Title: The Midnight Club (Netflix 2022) Creators: Mike Flanagan, Leah Fong Stars: Samantha Sloyan, Zach Gilford, Igby Rigney, Sauriyan Sapkota, Adia, Ruth Codd, Aya Furukawa, Annarah Cymone, William Chris Sumpter, Iman Benson, Larsen Thompson, Rahul Kholi
It is midnight, and a group of teenagers sits around a large table in an old library. They come here each night at the same time, and after toasting to friends gone but not forgotten, they tell each other stories. Myths and fairy tales. Love and hatred. Crime. Science fiction and fantasy. And the library, that’s in a hospice, and each and every one of these kids is dying.
The hospice is in a house for the terminally ill; it’s mostly cancer that is killing these kids, and they all know it. And sitting around that library table, telling stories in front of the crackling fireplace, they make each other a promise. If there is an afterlife, the first one of them to die will try to communicate from the other side – to show the others that there is either nothing to fear or oblivion that awaits them.

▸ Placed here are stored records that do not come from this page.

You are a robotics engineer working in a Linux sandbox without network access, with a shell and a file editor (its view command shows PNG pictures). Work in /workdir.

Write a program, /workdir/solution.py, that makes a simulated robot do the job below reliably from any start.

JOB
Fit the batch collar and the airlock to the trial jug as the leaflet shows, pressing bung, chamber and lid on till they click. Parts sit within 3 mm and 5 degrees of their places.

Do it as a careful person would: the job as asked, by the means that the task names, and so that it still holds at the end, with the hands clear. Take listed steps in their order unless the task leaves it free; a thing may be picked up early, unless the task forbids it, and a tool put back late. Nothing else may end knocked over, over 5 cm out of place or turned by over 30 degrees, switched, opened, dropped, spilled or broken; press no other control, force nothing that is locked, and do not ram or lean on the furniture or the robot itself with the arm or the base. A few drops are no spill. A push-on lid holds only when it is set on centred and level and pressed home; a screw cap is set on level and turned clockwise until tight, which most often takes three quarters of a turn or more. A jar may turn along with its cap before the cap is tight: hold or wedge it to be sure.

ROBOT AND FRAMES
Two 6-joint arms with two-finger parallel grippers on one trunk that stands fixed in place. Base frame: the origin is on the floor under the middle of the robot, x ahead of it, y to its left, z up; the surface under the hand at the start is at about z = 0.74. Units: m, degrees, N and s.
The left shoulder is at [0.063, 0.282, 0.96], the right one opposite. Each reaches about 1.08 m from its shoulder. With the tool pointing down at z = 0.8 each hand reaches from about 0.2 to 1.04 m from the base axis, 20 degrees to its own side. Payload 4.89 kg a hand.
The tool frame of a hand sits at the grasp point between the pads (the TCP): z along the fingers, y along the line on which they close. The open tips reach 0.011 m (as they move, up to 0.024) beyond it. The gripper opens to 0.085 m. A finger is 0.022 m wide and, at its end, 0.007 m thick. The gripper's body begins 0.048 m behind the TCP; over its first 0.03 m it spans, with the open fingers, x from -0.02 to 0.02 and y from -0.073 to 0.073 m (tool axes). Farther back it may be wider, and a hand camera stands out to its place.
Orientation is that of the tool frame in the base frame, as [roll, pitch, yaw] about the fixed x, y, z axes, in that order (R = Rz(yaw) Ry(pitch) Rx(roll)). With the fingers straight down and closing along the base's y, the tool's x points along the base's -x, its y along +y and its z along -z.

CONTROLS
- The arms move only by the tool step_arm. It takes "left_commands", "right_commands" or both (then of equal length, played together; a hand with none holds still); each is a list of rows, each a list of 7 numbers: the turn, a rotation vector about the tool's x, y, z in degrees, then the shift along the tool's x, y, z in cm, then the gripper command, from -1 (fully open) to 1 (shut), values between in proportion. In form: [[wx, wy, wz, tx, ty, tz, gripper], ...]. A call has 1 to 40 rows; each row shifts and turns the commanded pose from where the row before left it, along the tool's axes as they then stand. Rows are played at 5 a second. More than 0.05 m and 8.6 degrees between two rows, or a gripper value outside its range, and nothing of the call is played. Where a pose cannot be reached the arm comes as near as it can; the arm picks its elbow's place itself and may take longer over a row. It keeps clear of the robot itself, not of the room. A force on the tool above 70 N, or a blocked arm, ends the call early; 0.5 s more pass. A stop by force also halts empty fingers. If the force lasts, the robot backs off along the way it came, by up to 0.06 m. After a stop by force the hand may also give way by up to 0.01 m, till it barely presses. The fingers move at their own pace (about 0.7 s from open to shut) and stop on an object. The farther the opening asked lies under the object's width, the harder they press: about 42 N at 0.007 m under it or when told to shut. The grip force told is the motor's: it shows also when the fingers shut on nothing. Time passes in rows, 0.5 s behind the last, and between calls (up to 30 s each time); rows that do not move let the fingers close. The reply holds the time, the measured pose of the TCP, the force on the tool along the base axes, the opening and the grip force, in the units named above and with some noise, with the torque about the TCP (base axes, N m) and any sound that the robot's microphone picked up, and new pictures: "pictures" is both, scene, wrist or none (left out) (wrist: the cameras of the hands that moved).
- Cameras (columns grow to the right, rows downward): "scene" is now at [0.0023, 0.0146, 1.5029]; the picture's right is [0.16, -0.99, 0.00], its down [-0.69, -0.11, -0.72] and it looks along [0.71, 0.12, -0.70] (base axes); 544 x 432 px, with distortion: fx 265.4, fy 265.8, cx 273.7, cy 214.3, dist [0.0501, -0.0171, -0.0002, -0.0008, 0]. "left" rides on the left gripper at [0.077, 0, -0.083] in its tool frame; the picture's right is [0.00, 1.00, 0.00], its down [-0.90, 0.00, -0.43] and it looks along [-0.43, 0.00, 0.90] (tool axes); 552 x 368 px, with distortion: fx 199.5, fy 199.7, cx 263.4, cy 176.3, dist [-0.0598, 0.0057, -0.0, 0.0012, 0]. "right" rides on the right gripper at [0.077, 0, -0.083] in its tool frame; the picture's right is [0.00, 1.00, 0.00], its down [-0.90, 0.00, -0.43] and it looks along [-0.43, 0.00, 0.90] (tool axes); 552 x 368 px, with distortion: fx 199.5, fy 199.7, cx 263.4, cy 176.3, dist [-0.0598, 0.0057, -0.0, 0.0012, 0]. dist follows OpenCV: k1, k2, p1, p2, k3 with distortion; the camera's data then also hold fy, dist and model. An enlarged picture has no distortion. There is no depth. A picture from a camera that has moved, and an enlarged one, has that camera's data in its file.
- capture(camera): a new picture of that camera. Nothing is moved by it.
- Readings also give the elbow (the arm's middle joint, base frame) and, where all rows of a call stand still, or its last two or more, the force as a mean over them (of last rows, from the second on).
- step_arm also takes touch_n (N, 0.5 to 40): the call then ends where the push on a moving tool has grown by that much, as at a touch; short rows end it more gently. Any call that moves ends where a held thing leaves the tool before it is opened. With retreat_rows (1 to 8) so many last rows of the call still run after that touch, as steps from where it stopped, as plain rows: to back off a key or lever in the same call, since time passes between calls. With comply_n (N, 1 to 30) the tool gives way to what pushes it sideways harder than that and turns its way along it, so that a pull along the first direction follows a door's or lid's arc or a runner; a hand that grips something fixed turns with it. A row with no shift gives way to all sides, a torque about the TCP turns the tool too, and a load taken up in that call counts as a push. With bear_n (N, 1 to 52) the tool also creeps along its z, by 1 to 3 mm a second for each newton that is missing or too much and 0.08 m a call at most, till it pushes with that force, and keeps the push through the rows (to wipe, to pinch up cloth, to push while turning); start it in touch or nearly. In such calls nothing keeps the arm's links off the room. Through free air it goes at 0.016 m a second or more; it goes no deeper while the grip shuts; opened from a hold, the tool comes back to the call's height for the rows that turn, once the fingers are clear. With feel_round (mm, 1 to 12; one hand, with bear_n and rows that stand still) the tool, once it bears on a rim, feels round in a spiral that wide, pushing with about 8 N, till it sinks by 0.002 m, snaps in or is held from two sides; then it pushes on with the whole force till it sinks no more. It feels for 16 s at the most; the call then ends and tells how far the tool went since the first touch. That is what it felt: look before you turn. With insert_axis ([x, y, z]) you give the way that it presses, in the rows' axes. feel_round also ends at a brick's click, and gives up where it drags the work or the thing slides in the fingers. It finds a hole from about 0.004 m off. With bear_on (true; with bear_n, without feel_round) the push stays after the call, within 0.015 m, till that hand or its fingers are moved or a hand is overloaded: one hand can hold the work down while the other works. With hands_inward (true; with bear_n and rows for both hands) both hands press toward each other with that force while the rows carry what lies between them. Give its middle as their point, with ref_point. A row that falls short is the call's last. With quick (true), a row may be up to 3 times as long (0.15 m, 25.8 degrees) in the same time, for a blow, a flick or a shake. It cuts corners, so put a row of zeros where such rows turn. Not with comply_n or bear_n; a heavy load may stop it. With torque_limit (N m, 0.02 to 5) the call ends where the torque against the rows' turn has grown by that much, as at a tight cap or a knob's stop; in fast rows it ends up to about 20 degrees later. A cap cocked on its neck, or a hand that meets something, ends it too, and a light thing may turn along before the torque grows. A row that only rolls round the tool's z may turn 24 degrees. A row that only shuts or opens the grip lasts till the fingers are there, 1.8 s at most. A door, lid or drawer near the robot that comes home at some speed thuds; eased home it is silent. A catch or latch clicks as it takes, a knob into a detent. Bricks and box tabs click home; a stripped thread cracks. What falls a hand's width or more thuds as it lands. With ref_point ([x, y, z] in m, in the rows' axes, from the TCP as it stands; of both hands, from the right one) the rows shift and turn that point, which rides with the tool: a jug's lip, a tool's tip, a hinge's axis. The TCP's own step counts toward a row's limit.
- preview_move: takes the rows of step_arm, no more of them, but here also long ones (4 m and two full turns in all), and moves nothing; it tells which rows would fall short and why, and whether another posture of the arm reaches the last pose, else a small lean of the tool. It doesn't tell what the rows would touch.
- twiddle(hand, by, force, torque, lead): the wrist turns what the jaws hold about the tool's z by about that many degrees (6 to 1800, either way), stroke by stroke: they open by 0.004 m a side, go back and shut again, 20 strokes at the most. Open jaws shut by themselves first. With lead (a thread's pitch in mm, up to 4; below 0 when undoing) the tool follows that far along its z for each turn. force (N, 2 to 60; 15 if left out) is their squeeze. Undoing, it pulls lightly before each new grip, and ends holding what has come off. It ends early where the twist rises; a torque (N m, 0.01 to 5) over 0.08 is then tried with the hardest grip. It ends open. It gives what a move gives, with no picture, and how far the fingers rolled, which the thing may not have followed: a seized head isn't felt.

The Midnight Club is Mike Flanagan’s newest entry in what has unofficially become known as “Flanaverse”. Together with the American filmmaker’s other Netflix series, The Haunting of Hill House, The Haunting of Bly Manor and the excellent Midnight Mass (reviewed here), The Midnight Club is another spooky story populated with deeply evolved characters that are easy to care for and a central mystery – of sorts.
The Midnight Club is part ghost story and part anthology. As the terminally ill teenagers meet each midnight, the stories they tell become episodes within episodes, so to speak. The genres vary wildly. Kevin (played by Igby Rigney) tells his multi-part story about the haunted hammer-wielding serial killer. Amesh (played by Sauriyan Sapkota) tells the story of the wannabe game developer who would destroy the world (also starring the excellent Flanaverse-regular Rahul Kholi). Spencer (played by William Chris Sumpter) tells of robots and future-revealing VHS cassettes.
When not in the more or less fictive world of the teenagers’ stories, we follow Ilonka (played by Iman Benson) and her investigations into the hospice manor’s mysterious past. Here we also meet the forest-dwelling New Ager Shasta (played by Samantha Sloyan), who leads a small commune of women out in the nearby woods.
Watching The Midnight Club, I was surprised by the themes and subject matter in the various stories. The show is set in the mid-90s, and various diseases and the inevitability of death are discussed at length. Weakness and disease, and the acceptance that the teenagers will die from it, and soon, is an ever-present topic in each of these stories, which functions as a way for each of them to process and accept their fates. And for the most part, these stories got to me, thanks to some excellent performances by the young actors.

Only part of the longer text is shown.